I had a dentist appointment last week and calcified ligaments on both sides showed up on imaging. My left side is very symptomatic, pain, swallowing issues, chronic sore throat, and so on. The right side…no symptoms. I am scheduled for MRI Friday, with my primary care doc. The dentist is not happy with me getting medical advice separate from the docs he wants to use, but too bad. I am scared and hopeful at the same time.
okstate1922 - So glad you find this site!
The best diagnostic tool for Eagle Syndrome is a CT scan. MRIs mostly show soft tissue. What you want to see is your styloids & stylohyoid ligaments. Some doctores like a CT scan w/ contrast as they can show if there is any vascular compression. My surgeon did not want a CT w/ contrast. I understand your dental
x-rays showed calcified ligaments.
ES can be just calcified ligaments, but it can also include elongated styloid processes (greater than 2.5 cm long) in conjunction w/ the calcified ligaments. Some people just get the elongated styloids; others get a combination of both.
If you click on the HOME tab above, there is a link to the ES Doctors’ List which lists doctors by state. These doctors have all been recommended by people on this site. I hope that helps you in your surgeon search. There are also links to articles about ES which will be of interest to you.
We on this forum are here to support you, inform you, encourage you & be your “sounding board”. Please don’t hesistate to ask any questions you may have. We’ve all walked or are walking the ES road.
Welcome to the Eagles flock. First step getting a visual to identify your calcified ligaments. Step 2 - educate yourself so you can Step 3- pursue the care you need.

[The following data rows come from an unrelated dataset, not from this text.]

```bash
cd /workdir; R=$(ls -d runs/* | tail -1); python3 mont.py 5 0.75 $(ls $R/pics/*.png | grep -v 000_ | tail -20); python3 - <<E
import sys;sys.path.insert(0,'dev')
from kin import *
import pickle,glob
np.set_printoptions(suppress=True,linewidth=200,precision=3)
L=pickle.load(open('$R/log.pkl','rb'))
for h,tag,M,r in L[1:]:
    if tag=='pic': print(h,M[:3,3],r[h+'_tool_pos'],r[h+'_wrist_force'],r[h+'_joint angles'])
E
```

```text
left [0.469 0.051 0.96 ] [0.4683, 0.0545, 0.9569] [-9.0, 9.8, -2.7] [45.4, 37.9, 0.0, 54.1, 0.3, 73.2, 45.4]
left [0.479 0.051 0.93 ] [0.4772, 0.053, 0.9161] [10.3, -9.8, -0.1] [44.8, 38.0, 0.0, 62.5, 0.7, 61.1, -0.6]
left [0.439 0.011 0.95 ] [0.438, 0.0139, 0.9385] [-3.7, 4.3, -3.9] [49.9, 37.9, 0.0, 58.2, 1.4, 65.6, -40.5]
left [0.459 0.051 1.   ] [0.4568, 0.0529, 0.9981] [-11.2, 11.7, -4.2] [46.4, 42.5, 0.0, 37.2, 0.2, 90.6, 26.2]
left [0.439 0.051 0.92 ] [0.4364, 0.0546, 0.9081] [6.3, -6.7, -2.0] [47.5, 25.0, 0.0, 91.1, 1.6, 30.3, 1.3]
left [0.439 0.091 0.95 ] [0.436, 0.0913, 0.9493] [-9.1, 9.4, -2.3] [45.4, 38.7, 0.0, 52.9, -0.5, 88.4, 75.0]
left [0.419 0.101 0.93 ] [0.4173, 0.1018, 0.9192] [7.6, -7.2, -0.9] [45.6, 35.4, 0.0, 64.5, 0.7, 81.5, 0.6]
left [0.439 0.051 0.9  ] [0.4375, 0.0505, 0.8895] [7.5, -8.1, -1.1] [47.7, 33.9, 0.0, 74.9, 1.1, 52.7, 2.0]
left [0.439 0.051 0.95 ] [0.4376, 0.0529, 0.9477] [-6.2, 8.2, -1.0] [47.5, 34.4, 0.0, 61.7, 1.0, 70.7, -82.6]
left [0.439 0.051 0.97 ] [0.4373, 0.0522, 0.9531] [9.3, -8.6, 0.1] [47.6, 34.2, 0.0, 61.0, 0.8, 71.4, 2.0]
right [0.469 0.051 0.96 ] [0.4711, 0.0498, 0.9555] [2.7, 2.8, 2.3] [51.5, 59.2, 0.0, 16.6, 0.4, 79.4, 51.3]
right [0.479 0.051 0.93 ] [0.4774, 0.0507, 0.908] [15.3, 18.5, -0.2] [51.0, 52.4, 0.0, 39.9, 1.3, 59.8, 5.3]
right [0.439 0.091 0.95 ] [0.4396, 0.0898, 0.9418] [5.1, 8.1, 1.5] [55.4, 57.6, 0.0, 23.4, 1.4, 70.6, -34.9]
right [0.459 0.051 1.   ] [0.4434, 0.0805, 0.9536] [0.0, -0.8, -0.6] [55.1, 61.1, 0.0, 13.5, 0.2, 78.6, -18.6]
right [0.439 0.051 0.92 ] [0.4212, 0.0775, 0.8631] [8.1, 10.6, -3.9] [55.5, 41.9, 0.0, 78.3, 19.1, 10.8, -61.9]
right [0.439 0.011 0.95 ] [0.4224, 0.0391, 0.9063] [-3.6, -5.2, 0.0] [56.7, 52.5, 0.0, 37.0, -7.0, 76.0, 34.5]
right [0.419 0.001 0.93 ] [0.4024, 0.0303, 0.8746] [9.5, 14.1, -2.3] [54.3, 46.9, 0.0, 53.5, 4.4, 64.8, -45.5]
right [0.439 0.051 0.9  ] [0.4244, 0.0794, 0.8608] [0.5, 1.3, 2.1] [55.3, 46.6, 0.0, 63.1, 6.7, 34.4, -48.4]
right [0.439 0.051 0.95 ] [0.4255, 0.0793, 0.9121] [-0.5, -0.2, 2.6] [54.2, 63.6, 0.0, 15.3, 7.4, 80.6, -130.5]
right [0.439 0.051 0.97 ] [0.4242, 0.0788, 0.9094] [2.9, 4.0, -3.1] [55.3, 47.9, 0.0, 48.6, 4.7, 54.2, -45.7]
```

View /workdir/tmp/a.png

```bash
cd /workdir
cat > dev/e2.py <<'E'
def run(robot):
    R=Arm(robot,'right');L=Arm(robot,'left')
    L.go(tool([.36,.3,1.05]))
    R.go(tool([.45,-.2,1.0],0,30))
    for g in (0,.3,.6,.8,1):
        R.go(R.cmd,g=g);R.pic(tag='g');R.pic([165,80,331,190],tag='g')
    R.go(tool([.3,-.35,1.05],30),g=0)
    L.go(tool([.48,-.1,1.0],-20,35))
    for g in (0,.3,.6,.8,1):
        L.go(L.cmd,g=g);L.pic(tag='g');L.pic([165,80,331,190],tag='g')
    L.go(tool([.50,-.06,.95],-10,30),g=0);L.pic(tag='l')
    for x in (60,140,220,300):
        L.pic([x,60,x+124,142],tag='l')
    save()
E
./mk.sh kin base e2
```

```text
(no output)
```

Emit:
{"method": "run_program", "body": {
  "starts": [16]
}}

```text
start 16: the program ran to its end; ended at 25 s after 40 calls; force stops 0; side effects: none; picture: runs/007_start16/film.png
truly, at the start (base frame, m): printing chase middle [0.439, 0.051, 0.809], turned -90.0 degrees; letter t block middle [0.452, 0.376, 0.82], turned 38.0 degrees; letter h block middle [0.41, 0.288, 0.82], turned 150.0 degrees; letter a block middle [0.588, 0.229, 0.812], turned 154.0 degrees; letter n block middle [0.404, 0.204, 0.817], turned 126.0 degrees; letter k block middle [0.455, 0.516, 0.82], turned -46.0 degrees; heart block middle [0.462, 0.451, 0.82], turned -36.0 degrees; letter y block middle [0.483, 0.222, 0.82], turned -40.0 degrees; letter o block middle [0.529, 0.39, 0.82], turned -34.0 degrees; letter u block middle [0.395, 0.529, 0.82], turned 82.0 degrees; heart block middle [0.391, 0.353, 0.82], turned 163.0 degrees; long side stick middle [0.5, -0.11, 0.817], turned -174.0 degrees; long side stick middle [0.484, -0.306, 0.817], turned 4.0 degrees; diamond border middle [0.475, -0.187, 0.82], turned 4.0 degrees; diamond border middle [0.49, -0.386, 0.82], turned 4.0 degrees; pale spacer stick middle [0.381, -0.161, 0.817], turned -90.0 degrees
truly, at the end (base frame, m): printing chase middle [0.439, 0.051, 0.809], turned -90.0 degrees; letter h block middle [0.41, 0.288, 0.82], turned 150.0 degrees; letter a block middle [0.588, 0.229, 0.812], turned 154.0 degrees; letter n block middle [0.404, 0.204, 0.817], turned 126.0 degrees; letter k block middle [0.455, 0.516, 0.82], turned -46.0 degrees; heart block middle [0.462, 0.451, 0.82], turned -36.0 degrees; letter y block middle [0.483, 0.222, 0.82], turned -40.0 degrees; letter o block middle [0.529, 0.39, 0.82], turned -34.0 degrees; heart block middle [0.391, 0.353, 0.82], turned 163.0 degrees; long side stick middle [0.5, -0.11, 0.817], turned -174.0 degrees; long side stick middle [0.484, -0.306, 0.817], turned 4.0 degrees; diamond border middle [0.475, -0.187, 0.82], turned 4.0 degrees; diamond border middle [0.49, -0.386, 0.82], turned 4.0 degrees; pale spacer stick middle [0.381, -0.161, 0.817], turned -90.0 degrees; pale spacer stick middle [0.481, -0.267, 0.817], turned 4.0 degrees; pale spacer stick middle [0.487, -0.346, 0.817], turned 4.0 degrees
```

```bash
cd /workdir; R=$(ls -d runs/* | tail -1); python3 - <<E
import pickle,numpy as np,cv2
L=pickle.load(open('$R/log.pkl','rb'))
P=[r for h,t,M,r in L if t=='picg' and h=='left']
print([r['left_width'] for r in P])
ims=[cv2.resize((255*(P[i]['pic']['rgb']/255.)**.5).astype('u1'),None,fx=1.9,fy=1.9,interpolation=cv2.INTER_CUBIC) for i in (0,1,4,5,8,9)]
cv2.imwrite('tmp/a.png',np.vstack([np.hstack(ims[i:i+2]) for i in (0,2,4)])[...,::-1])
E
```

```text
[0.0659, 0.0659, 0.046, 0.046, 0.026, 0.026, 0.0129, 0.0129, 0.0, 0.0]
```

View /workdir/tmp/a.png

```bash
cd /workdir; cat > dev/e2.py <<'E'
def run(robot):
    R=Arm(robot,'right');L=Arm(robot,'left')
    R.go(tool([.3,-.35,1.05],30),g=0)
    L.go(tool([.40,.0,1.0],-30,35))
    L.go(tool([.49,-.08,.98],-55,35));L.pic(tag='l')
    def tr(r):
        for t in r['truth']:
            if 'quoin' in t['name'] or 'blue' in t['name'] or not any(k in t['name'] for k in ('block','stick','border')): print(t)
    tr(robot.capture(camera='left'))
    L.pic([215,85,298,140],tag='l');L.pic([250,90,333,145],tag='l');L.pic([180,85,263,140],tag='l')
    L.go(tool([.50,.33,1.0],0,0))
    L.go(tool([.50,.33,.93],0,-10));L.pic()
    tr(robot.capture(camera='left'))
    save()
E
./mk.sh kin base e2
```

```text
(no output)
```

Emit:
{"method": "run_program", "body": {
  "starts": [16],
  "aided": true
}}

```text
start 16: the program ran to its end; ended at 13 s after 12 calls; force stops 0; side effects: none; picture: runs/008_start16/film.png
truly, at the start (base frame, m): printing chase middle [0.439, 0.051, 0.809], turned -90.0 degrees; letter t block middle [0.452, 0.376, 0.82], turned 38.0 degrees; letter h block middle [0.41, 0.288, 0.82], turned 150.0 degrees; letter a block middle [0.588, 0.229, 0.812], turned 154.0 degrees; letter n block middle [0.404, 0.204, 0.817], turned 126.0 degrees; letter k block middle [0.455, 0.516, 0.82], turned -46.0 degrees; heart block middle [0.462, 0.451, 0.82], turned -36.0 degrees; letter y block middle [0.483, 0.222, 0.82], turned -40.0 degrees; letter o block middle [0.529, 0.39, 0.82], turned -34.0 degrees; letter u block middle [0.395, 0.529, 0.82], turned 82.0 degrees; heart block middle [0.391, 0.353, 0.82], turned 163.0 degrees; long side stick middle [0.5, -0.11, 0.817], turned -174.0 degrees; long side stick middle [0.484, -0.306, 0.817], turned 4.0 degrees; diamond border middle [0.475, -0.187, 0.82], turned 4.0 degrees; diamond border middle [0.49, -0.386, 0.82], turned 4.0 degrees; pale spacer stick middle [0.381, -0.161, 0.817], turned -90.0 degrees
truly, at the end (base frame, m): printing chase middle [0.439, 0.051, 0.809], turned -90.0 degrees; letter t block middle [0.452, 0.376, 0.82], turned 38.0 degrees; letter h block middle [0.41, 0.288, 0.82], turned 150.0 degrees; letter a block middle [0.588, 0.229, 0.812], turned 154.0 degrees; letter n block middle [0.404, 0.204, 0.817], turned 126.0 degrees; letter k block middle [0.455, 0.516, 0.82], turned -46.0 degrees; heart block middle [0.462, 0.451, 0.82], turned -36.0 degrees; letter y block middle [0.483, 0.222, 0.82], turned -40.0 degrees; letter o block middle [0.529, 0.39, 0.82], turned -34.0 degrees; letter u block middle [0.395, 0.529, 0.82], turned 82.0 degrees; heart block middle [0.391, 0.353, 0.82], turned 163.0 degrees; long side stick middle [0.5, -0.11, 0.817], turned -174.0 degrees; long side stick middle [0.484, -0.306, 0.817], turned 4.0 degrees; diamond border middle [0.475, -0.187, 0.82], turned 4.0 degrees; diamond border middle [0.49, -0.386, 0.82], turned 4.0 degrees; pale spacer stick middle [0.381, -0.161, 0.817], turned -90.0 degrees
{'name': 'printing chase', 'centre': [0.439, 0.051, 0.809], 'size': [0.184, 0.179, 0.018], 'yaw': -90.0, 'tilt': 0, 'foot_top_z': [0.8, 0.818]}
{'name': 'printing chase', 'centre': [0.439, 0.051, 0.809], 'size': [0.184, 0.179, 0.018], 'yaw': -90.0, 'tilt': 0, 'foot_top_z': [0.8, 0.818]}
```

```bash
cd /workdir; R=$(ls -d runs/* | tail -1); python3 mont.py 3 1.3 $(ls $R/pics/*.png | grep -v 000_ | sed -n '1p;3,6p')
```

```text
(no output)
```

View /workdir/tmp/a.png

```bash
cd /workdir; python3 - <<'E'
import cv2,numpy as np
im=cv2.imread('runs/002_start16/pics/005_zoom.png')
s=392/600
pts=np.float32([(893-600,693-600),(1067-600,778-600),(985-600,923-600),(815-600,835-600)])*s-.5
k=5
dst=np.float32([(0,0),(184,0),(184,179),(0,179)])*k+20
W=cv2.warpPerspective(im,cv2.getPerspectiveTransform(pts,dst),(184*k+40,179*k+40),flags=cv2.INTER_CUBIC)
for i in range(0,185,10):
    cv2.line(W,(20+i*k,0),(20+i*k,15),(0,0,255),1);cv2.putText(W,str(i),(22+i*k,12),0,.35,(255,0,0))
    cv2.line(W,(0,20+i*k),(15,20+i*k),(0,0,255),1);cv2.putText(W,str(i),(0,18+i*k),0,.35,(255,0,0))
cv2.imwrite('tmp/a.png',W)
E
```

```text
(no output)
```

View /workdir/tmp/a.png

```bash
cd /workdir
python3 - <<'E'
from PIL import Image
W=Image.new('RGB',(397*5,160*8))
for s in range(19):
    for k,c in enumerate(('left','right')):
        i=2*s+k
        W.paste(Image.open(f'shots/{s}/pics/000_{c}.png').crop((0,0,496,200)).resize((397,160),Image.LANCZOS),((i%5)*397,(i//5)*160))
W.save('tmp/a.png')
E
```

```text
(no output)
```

We are here for you to offer support and experience and answer your questions,
Maybe you should listen to him. I had both sides cut out and had the same if not worsening of symptoms. It was my jaw malalignment.
Thank you so much for replying. If you read my post carefully, you will not find any mention of surgery. I do, however want a second opinion, and the dentist broke up with me rather than cooperate with letting me get a second opinion. To me that sent up a big red flag. He said I could only use a certain ENT which I have already consultedtwice in the past 7years with these symptoms with no advice other than go home and relax.
I do have a dislocated jaw, and I want to take care of it as quickly as possible too. If my ligaments can be fixed without surgery that would be great. I’d really like to swallow normally again.
I also didn’t mention my dentist wanted to create a treatment plan but would not reveal to me the name of one of the practitioners he was going to have me use…another big ted flag.
I’m impressed that your dentist diagnosed ES, as so many doctors don’t even know about it, but do agree that there’s a few red flags there! There’s info in the Newbies Guide as well about treatments other than surgery if you’ve not had a chance to look.
A dentist is not qualified to deal with Es.
After I was diagnosed by an ENT, I told my DDS that I had Eagles and he pulled his DDS School book off the shelf and opened to the section that talked about Eagles. I think like ENT doctors, dentist have at least a 1/2 day lecture on it.
I have met neurologist that didn’t recognize es! God help us
Yes it is amazing that so many doctors either don’t know, or don’t understand ES. However, we are lucky because we have a good support group here to help fill in the blanks.